For a cop Elliot moved surprisingly gracefully; someone had taught him to dance, she thought as he slid in front of her, one of his hands dropping to her waist while with the other he threaded their fingers together. He pulled her in close but not too close, kept his hips a respectful distance from hers, and the grip of his fingers was gentle, not possessive, despite his display with Wheatley. The thought of someone teaching him to dance conjured images of teenage Elliot in the rec hall of his parish church, trying not to grind on his date where the priest could see, and Olivia smiled despite herself. Even with her stilettos Elliot was still a little taller than her, and she looked up into his face, saw his jaw tight with tension beneath his beard though his blue eyes softened when they landed on her.

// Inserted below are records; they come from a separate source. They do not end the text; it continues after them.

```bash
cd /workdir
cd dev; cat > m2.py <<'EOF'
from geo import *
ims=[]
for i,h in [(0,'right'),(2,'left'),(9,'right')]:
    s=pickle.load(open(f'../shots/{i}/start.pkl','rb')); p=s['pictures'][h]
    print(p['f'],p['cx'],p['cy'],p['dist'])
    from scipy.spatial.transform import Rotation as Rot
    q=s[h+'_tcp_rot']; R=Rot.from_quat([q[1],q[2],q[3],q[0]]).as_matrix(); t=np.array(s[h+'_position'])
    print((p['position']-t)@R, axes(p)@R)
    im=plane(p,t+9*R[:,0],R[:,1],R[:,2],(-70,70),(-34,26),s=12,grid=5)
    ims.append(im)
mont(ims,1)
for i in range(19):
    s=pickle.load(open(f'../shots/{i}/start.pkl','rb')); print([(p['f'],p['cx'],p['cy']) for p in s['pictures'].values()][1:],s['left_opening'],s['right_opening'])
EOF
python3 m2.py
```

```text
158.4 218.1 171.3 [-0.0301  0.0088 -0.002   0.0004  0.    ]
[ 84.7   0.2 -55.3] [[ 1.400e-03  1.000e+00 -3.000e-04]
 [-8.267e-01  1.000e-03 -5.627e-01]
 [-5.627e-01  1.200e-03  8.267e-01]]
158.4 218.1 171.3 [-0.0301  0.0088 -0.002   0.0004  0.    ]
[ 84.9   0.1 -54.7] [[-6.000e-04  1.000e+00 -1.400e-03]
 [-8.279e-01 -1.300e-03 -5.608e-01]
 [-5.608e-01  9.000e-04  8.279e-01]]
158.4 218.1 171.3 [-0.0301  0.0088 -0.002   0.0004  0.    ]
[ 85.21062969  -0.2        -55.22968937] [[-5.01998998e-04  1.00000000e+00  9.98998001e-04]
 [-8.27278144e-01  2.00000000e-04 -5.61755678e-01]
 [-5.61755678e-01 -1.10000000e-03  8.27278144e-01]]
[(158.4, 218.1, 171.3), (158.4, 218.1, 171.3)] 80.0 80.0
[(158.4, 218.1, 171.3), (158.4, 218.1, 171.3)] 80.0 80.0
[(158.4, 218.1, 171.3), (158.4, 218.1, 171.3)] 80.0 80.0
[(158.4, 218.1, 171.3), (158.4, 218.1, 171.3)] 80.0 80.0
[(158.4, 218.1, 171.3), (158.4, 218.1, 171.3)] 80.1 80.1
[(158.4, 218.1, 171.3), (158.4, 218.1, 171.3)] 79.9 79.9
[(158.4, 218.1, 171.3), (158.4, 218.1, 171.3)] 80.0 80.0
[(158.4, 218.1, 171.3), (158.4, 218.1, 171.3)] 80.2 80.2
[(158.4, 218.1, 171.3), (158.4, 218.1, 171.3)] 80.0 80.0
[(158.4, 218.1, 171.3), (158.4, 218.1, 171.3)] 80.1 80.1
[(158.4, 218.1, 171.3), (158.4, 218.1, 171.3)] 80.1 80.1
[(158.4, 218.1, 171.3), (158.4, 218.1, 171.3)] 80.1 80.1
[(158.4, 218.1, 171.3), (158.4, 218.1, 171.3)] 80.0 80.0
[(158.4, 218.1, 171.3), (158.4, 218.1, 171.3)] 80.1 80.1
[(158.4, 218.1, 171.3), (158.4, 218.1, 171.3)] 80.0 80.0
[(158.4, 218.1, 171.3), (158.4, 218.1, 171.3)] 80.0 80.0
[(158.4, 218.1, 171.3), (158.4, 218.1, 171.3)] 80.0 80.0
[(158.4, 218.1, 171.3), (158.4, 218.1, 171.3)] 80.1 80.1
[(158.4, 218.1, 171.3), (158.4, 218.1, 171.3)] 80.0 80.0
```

"You've just made yourself a very powerful enemy," she told him softly as they began to sway together.

"I don't really care," Elliot said bluntly. "I didn't like the way he was looking at you. He doesn't get to touch you just 'cause he's rich."

Elliot didn't think Whealty deserved to touch her, but Elliot had touched her himself without hesitation, and the thought sent a frisson of something like need coursing through her. Elliot wanted to touch her, and she wanted him to want it. Wanted to be someone he could want. For most of her life now she had been in the business of making men want her, not because she felt any particular attraction to them but because she desperately needed their money. With Elliot everything was different. With Elliot, she just wanted him. His strength, his sly humor, his soft smile. Christ, she wanted him to touch her. With no ulterior motives, with no strategy, compelled by nothing more than his own heart, she wanted him to touch her.

And he was, now, touching her, holding her, and so she allowed herself to sink against him, allowed herself to feel the warmth of him, to enjoy it for its own sake. There was no doubt Wheatley was angry, and he might cause trouble later, but for now, just for this one moment, Olivia didn't want to be the madam. She just wanted to be a woman, in the arms of a man, dancing in a beautiful room, and so she gave in. Just this once, she gave in, and chose.